Description Diethyl pyrocarbonate is a colourless
liquid with a slightly fruity ester-like
odour
Caution Avoid inhalation of vapours and exposure
to eyes, skin and mucous membranes.
Use As a preservative in certain beverages,
particularly effective against yeasts.
Biological Date
Biochemical aspects
Diethyl pyrocarbonate is rapidly hydrolysed with the formation of
carbon dioxide and ethanol. At pH 3 and 22-25°C, 99 per cent. is
hydrolysed in 4 hours. A rise in pH somewhat increases the rate of
hydrolysis. Diethyl pyrocarbonate reacts to a slight extent by
carbethoxylation with the constituents of beverages. Investigations
using labelled diethyl pyrocarbonate revealed that it reacts
principally with amino acids, polyphenols, hydroxy acids, ascorbic
acid and ethanol. The predominant reaction, however, remains
the normal hydrolysis into CO2 and ethanol. The reaction products
formed with individual ingredients of the beverages are present only
in very small amounts, of the order of a few ppm, and frequently at a
level of less than 1 ppm. Measurements using 14C-labelled diethyl
pyrocarbonate showed the following residual radioactivity caused by
the carbethoxylation or constituents of the beverages, when 100 mg
diethyl pyrocarbonate was added to one litre of beverage; in apple
juice, 2 ppm: in red grape juice, 4 ppm: in lemon juice, 6 ppm: in
orange juice, 14 ppm: and in orange drink, 2 ppm (Bayer, 1965).

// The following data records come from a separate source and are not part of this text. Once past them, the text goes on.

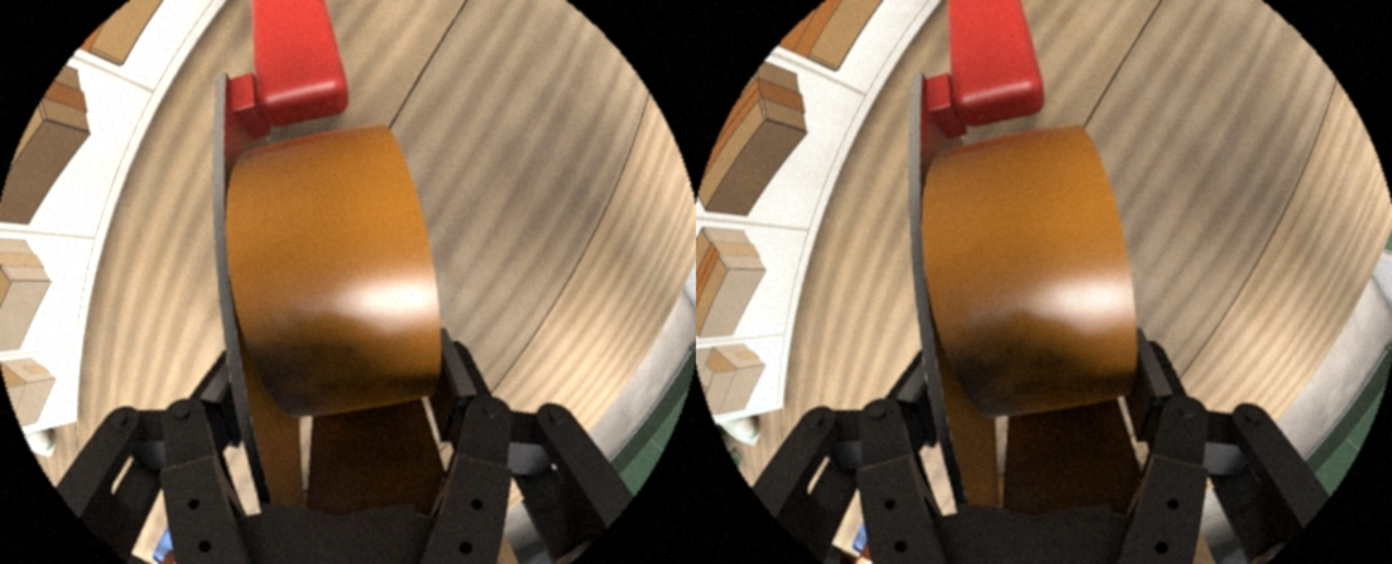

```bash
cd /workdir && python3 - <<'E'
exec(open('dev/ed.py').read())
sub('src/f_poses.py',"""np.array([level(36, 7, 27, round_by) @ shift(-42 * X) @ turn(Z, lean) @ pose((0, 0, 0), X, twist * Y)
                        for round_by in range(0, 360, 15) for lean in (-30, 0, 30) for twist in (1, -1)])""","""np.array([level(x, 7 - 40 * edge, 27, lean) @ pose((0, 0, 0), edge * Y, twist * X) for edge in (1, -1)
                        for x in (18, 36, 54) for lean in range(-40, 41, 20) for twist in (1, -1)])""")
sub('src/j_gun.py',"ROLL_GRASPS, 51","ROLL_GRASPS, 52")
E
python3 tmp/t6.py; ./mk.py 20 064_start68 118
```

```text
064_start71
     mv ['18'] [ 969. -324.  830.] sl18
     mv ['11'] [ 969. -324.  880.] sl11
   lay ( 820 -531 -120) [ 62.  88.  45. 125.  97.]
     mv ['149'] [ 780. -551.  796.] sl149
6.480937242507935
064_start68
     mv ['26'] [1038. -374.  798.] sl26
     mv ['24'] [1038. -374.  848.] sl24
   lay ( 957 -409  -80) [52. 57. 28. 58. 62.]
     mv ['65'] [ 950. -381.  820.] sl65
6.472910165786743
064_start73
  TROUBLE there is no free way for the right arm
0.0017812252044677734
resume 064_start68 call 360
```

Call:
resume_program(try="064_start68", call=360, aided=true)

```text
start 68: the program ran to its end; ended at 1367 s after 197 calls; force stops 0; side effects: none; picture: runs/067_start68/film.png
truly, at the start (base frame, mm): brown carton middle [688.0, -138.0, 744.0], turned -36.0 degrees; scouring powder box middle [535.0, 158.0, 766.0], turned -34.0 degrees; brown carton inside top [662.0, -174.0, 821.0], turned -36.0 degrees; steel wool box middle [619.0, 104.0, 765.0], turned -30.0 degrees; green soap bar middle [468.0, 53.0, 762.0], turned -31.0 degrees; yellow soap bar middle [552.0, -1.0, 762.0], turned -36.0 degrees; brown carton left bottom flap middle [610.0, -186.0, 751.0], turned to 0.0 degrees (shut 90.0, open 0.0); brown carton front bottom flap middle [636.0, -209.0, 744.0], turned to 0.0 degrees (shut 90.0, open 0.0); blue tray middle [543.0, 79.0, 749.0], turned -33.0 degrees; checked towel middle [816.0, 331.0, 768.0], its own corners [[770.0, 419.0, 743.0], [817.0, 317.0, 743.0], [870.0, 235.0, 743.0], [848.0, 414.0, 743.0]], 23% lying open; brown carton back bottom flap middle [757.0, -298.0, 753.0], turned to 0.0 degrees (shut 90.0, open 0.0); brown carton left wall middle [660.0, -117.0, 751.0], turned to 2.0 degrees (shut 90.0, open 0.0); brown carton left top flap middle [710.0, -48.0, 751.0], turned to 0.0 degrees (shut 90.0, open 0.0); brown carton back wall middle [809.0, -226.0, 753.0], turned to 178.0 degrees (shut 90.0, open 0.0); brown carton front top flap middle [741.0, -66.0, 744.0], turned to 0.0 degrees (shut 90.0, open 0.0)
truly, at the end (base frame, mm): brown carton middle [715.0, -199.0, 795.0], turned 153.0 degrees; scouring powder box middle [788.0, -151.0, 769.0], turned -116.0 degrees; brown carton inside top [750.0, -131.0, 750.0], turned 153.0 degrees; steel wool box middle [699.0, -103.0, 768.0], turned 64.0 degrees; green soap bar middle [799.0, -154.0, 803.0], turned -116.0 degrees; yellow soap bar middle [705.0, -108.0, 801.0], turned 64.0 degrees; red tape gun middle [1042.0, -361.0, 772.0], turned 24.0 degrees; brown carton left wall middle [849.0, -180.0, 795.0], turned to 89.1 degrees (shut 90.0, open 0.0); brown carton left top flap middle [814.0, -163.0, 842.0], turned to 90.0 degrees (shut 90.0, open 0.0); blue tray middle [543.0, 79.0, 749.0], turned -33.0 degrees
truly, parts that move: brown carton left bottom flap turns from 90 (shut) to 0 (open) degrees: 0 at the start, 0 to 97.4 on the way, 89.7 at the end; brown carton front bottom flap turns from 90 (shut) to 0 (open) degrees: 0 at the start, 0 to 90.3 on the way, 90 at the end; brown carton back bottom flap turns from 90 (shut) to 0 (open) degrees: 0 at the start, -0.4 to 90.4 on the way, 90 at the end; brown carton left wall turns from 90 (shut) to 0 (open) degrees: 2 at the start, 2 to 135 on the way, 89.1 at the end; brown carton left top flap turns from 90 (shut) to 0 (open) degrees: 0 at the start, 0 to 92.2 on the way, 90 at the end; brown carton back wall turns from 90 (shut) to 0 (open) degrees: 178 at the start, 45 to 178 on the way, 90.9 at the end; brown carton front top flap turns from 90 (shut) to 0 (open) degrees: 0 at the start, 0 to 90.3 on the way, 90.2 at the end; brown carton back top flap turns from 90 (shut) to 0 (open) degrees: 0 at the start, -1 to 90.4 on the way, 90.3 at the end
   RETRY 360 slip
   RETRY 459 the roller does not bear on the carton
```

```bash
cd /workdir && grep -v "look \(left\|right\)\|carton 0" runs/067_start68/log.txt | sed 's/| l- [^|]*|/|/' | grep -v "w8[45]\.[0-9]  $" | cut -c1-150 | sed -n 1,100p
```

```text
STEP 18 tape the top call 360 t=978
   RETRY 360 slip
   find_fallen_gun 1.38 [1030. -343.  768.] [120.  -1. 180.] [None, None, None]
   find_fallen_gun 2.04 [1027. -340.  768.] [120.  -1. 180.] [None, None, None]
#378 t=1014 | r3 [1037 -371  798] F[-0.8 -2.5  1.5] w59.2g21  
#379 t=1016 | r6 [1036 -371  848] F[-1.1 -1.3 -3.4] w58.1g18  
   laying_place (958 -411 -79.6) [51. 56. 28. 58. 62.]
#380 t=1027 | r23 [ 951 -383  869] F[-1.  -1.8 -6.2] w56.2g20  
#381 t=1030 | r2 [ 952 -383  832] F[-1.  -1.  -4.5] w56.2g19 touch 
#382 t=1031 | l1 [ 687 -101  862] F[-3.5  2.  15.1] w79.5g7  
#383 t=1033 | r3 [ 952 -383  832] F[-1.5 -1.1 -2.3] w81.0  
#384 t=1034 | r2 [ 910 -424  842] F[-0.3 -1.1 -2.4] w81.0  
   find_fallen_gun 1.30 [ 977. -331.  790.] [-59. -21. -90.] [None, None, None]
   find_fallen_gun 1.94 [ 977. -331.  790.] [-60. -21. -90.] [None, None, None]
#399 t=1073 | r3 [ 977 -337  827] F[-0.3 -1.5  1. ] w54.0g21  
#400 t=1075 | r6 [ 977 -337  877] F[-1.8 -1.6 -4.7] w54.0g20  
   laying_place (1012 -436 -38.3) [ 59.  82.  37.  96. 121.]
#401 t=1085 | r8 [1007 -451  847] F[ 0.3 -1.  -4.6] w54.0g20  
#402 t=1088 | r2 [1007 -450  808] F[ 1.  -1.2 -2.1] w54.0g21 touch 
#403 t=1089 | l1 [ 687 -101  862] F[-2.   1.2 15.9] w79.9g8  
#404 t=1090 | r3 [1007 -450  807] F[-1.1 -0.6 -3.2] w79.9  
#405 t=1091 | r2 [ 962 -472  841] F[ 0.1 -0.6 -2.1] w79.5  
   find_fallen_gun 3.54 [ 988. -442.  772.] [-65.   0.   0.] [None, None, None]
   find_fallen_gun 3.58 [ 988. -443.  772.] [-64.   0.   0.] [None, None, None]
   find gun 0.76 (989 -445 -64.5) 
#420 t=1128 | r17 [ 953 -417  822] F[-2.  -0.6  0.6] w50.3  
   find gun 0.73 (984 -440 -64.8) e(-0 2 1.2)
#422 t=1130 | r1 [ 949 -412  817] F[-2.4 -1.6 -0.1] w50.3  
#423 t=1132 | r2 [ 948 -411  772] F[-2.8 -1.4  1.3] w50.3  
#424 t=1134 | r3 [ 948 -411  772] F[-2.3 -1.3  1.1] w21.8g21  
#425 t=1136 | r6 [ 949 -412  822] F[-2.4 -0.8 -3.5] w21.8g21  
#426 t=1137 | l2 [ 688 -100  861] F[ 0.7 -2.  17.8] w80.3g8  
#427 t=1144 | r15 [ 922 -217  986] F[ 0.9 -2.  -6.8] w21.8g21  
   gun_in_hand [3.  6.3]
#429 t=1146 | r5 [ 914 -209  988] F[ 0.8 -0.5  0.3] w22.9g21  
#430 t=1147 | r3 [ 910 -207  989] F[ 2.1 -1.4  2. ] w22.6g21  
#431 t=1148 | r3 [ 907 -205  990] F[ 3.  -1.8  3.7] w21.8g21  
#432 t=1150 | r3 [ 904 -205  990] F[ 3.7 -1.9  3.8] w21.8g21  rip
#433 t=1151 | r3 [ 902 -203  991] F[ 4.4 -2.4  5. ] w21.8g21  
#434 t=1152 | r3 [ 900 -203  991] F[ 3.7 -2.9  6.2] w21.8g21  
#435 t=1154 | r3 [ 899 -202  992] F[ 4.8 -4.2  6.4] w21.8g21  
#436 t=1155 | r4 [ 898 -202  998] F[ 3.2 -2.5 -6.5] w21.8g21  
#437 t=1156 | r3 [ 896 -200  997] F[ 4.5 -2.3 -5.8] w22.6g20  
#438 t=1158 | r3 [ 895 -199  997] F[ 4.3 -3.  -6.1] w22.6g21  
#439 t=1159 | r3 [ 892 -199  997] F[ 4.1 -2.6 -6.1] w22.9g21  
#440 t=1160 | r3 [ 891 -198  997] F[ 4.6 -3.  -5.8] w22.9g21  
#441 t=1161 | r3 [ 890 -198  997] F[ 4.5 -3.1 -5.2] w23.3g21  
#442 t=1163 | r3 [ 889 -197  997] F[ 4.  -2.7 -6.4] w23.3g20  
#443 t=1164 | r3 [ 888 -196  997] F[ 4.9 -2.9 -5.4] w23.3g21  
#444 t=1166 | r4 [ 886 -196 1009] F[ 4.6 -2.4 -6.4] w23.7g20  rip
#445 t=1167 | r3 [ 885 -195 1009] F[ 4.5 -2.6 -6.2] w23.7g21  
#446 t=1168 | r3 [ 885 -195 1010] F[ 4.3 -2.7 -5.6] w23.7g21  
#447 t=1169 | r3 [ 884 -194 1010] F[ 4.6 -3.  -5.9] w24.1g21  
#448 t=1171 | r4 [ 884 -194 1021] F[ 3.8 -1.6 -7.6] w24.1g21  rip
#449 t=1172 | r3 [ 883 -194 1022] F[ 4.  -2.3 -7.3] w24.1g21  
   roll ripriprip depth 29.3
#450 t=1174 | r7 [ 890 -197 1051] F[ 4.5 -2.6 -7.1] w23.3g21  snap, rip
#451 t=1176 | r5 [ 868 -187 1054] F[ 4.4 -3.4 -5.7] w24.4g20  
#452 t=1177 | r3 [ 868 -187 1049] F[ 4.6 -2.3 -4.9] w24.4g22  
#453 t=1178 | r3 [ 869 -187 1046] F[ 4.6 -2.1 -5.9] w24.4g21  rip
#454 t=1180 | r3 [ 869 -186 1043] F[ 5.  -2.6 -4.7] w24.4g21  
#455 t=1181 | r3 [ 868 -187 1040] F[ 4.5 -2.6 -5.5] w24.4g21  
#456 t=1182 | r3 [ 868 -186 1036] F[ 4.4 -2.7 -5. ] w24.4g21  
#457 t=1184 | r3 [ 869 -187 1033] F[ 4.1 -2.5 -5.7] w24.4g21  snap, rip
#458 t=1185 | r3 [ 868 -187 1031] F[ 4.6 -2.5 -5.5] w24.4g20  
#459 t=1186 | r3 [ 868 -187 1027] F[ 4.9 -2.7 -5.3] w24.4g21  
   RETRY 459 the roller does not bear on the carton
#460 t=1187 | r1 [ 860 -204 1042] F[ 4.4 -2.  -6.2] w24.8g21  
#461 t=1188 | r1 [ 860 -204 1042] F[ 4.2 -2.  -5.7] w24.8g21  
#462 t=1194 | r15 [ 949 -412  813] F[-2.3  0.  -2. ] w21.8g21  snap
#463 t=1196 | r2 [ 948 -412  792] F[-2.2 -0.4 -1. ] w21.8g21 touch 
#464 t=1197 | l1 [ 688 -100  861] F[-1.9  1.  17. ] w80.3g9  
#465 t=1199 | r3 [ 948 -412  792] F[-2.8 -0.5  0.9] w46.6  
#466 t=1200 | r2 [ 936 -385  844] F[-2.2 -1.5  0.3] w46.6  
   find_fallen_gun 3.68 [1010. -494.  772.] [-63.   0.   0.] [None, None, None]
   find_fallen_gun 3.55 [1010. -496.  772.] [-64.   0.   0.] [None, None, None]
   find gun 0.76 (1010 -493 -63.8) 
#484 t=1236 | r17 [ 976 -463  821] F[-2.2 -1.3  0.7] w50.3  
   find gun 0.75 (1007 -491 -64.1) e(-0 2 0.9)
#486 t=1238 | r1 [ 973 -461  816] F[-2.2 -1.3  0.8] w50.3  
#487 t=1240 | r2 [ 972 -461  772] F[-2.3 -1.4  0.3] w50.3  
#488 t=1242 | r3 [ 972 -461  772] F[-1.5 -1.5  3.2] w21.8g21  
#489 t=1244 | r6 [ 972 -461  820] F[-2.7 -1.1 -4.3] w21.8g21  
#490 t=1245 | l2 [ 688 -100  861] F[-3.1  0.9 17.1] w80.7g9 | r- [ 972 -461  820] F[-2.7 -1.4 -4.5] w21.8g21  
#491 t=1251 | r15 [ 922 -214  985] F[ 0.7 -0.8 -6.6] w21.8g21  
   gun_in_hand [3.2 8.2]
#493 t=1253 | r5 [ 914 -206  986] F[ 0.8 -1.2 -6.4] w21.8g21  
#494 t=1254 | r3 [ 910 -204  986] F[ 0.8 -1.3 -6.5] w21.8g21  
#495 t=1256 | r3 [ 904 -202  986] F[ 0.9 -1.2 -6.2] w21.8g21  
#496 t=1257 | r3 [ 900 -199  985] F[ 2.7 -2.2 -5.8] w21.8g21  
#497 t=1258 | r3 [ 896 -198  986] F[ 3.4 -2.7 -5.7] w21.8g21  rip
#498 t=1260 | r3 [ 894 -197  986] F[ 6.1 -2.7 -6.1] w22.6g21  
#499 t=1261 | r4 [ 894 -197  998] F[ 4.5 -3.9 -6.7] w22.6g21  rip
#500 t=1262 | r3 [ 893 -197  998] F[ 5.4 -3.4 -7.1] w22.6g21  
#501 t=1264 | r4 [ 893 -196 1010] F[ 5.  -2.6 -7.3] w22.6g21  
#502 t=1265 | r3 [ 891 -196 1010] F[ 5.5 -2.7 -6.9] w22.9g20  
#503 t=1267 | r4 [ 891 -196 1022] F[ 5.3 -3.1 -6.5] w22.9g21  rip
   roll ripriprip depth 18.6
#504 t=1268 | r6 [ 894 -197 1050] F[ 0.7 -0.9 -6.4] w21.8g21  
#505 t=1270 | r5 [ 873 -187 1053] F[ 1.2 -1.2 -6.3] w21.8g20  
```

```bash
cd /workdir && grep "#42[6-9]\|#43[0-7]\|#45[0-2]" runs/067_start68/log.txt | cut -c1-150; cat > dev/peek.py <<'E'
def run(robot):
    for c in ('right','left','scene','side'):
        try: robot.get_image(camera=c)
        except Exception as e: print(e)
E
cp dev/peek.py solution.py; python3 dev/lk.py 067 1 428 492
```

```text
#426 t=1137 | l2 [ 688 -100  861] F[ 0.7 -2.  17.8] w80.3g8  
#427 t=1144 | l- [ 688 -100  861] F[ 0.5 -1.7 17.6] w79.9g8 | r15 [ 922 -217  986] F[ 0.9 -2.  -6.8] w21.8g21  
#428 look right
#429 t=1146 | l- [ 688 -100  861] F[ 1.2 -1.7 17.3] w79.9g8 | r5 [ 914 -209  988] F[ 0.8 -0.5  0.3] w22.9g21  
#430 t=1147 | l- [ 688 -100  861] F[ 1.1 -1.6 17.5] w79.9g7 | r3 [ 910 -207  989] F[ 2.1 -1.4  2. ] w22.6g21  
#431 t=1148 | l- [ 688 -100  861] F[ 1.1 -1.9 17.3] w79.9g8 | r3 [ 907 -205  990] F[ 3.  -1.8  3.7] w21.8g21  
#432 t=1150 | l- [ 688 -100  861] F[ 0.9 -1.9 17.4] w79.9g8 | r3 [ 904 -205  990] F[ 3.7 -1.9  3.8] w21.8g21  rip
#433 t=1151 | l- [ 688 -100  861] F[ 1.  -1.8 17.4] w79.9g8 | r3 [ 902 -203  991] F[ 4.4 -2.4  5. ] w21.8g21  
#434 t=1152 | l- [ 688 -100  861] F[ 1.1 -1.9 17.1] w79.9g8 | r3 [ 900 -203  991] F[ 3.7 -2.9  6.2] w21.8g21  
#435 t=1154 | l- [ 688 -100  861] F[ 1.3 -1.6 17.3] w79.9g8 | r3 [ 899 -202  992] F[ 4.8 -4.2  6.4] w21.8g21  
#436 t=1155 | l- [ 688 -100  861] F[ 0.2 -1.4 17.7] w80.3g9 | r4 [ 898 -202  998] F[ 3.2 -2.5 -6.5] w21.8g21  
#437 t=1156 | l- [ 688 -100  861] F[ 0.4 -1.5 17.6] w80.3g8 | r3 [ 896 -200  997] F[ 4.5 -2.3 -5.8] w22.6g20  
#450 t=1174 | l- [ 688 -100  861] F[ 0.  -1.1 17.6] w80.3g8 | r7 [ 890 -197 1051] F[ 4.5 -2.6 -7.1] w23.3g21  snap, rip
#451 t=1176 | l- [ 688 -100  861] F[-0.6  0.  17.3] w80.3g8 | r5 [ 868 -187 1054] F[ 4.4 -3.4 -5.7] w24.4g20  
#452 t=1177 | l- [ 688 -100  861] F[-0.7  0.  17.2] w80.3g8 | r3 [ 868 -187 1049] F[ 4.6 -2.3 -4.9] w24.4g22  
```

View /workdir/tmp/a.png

With the exception of carbethoxylated ascorbic acid all the
carbethoxylated derivatives of the beverage components examined are
hydrolyzed by enzymes of the intestine, pancreas and liver to carbon
dioxide and the basic substances. The following substances were
investigated in this respect: tricarbethoxygallic acid, dicarbethoxy
chloregenic acid, mono-and di-carbethoxycatechin, carbethoxylactic
acid, N-carbethoxy glycine, N-carbethoxy-L-proline, N
carbethoxy-L-valine, N-carbethoxy-L-glutamic acid,
a-N-carbethoxy-L-lysine, c-carbethoxy-L-lysine,
N-carbethoxy-threonine, N-carbethoxy methionine,
N-S-di-carbethoxycysteine and diethyl carbonate (Lang et al., 1966).
Therefore, it seems unlikely that the carbethoxy derivatives are
absorbed from the gut as such or are accumulated in the body. Mono-and
di-carbethoxy ascorbic acid are not enzymatically hydrolysed, but
spontaneous decomposition occurs with a half-life of 5-10 days, to
carbon dioxide, ascorbic acid, dehydroascorbic acid, diketogulonic
acid and furfural (Bayer, 1965). In the reaction products resulting
from treatment with diethyl pyrocarbonate, analytical studies did
not reveal the presence of ethyl urethane (Bayer, 1965; Lang et al.
1966).
Using 14C-labelled carbethoxyascorbic acid, balance studies
showed that within 24 hours 18-22 per cent. of the orally given
activity was eliminated in the faeces, 11-22 per cent. in the urine
and 50-67 per cent. as CO2 in the breath; 0.4-1 per cent. was found
in the content of the intestine and 1.271.35 per cent. in the organs
and carcass of the rats (Lang et al., 1966), The same results ware
also obtained in the laboratories of the Farbenfabriken Bayer (Bayer,
1965). The intravenous administration into rats of 10 mg/kg
body-weight of the ascorbic acid derivative showed a different pattern
of elimination as compared to oral administration. About 60 per cent.
of the activity was eliminated in the urine, 1 per cent. in the faeces
and the remainder as CO2 in the breath with the exception of a small
amount (1-3 per cent.) not eliminated within 48 hours. Less than 1 per
cent. was eliminated in the bile. The loss of ascorbic acid in diethyl
pyrocarbonate treated beverages is far less than that found on
pasteurization (Bayer, 1965).
Acute toxicity
Animal Route LD50 References
(mg/kg
body-weight)
Rat oral (oily solution) 1 200 Hechtl, 1961
oral (aqueous emulsion) 1 390-1 570 Bornmann &
Loeser, 1961
i.p. (oily solution) 100 approx. Hecht, 1961
Toxicity on inhalation was tested on rabbits, guinea-pigs, rats
and mice. One hour exposure at a concentration of 10 ppm was lethal.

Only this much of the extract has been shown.